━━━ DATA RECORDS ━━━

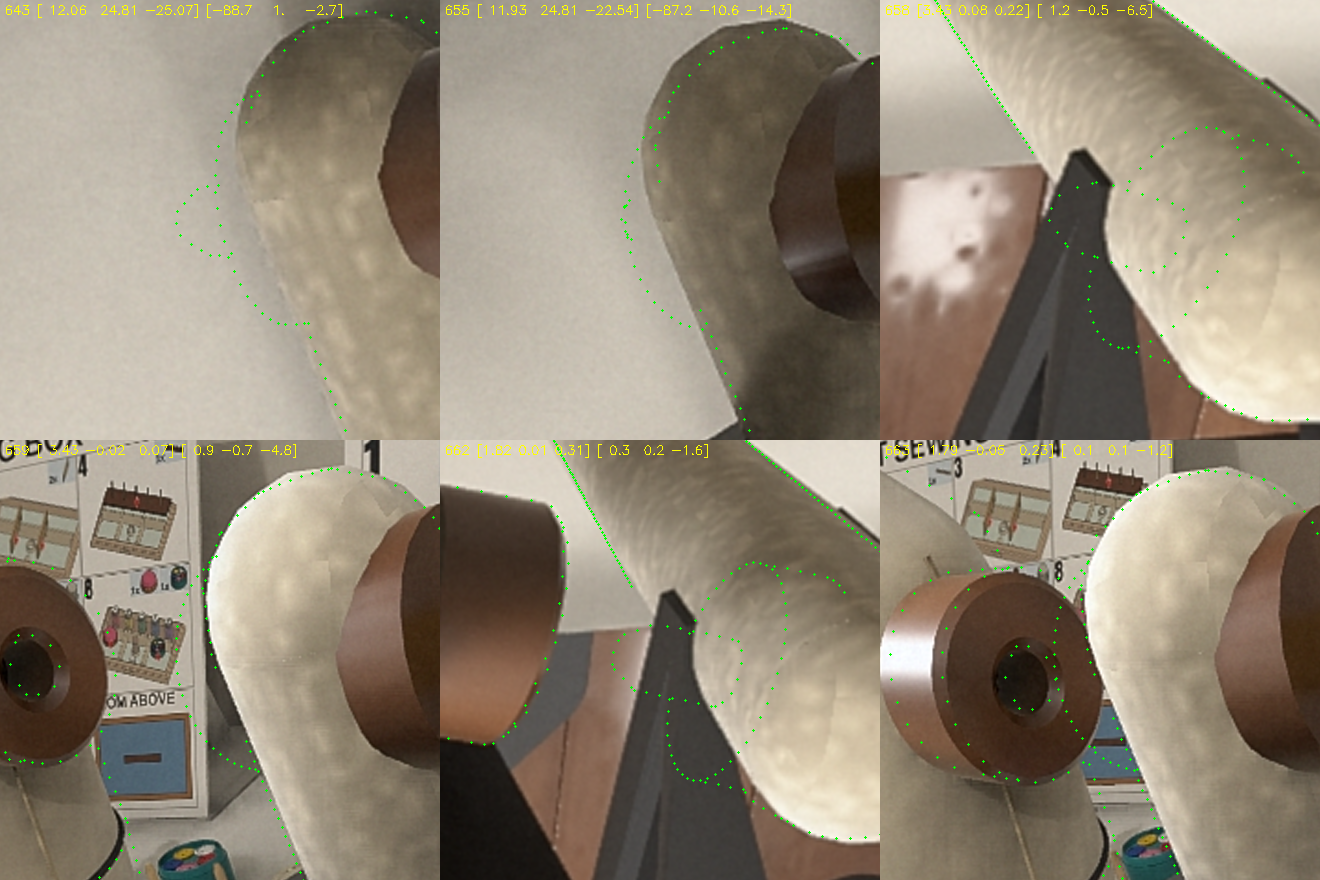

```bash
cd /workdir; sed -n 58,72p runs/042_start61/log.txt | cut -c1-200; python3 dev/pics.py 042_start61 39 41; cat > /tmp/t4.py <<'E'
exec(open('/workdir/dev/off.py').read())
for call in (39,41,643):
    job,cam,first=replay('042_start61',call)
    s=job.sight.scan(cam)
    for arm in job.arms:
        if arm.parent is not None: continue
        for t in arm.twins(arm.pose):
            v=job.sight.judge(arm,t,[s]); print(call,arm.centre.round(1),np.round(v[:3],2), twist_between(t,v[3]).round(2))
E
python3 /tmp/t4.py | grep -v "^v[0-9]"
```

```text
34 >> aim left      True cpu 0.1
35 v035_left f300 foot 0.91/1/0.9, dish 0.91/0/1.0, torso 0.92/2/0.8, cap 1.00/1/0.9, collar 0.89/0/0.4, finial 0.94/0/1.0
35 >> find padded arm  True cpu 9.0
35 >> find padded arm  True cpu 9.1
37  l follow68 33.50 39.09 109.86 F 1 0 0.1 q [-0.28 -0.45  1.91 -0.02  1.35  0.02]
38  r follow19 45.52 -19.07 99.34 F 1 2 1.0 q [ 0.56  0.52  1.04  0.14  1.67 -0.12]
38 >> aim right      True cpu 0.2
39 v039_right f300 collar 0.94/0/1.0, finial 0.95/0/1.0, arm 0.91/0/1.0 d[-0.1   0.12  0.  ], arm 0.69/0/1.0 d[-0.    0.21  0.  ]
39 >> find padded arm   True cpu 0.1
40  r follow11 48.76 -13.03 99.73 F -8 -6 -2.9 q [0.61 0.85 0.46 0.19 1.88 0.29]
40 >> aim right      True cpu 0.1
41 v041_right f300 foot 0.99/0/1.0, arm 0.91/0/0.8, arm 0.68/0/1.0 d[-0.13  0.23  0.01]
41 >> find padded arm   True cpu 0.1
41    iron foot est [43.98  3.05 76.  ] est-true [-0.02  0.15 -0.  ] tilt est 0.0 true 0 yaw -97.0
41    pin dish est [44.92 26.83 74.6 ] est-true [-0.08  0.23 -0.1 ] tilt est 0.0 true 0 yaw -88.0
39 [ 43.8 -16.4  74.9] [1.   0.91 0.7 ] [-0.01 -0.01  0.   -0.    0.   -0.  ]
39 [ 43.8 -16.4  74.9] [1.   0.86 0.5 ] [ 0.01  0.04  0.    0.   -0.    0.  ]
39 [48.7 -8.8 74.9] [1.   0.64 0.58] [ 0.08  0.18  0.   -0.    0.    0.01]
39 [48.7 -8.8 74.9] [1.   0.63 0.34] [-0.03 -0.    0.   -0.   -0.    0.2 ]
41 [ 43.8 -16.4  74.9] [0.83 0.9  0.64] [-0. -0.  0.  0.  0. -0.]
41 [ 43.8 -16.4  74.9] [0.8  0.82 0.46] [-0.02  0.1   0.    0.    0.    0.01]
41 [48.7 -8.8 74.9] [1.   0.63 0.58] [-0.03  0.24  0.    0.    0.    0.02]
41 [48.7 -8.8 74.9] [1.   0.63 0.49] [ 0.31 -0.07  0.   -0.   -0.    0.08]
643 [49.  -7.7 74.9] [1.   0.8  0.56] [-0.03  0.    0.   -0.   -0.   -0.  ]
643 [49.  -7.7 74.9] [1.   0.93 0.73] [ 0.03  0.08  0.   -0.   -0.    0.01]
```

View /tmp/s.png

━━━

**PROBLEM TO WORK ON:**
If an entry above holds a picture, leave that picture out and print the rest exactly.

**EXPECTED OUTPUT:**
```bash
cd /workdir; sed -n 58,72p runs/042_start61/log.txt | cut -c1-200; python3 dev/pics.py 042_start61 39 41; cat > /tmp/t4.py <<'E'
exec(open('/workdir/dev/off.py').read())
for call in (39,41,643):
    job,cam,first=replay('042_start61',call)
    s=job.sight.scan(cam)
    for arm in job.arms:
        if arm.parent is not None: continue
        for t in arm.twins(arm.pose):
            v=job.sight.judge(arm,t,[s]); print(call,arm.centre.round(1),np.round(v[:3],2), twist_between(t,v[3]).round(2))
E
python3 /tmp/t4.py | grep -v "^v[0-9]"
```

```text
34 >> aim left      True cpu 0.1
35 v035_left f300 foot 0.91/1/0.9, dish 0.91/0/1.0, torso 0.92/2/0.8, cap 1.00/1/0.9, collar 0.89/0/0.4, finial 0.94/0/1.0
35 >> find padded arm  True cpu 9.0
35 >> find padded arm  True cpu 9.1
37  l follow68 33.50 39.09 109.86 F 1 0 0.1 q [-0.28 -0.45  1.91 -0.02  1.35  0.02]
38  r follow19 45.52 -19.07 99.34 F 1 2 1.0 q [ 0.56  0.52  1.04  0.14  1.67 -0.12]
38 >> aim right      True cpu 0.2
39 v039_right f300 collar 0.94/0/1.0, finial 0.95/0/1.0, arm 0.91/0/1.0 d[-0.1   0.12  0.  ], arm 0.69/0/1.0 d[-0.    0.21  0.  ]
39 >> find padded arm   True cpu 0.1
40  r follow11 48.76 -13.03 99.73 F -8 -6 -2.9 q [0.61 0.85 0.46 0.19 1.88 0.29]
40 >> aim right      True cpu 0.1
41 v041_right f300 foot 0.99/0/1.0, arm 0.91/0/0.8, arm 0.68/0/1.0 d[-0.13  0.23  0.01]
41 >> find padded arm   True cpu 0.1
41    iron foot est [43.98  3.05 76.  ] est-true [-0.02  0.15 -0.  ] tilt est 0.0 true 0 yaw -97.0
41    pin dish est [44.92 26.83 74.6 ] est-true [-0.08  0.23 -0.1 ] tilt est 0.0 true 0 yaw -88.0
39 [ 43.8 -16.4  74.9] [1.   0.91 0.7 ] [-0.01 -0.01  0.   -0.    0.   -0.  ]
39 [ 43.8 -16.4  74.9] [1.   0.86 0.5 ] [ 0.01  0.04  0.    0.   -0.    0.  ]
39 [48.7 -8.8 74.9] [1.   0.64 0.58] [ 0.08  0.18  0.   -0.    0.    0.01]
39 [48.7 -8.8 74.9] [1.   0.63 0.34] [-0.03 -0.    0.   -0.   -0.    0.2 ]
41 [ 43.8 -16.4  74.9] [0.83 0.9  0.64] [-0. -0.  0.  0.  0. -0.]
41 [ 43.8 -16.4  74.9] [0.8  0.82 0.46] [-0.02  0.1   0.    0.    0.    0.01]
41 [48.7 -8.8 74.9] [1.   0.63 0.58] [-0.03  0.24  0.    0.    0.    0.02]
41 [48.7 -8.8 74.9] [1.   0.63 0.49] [ 0.31 -0.07  0.   -0.   -0.    0.08]
643 [49.  -7.7 74.9] [1.   0.8  0.56] [-0.03  0.    0.   -0.   -0.   -0.  ]
643 [49.  -7.7 74.9] [1.   0.93 0.73] [ 0.03  0.08  0.   -0.   -0.    0.01]
```

View /tmp/s.png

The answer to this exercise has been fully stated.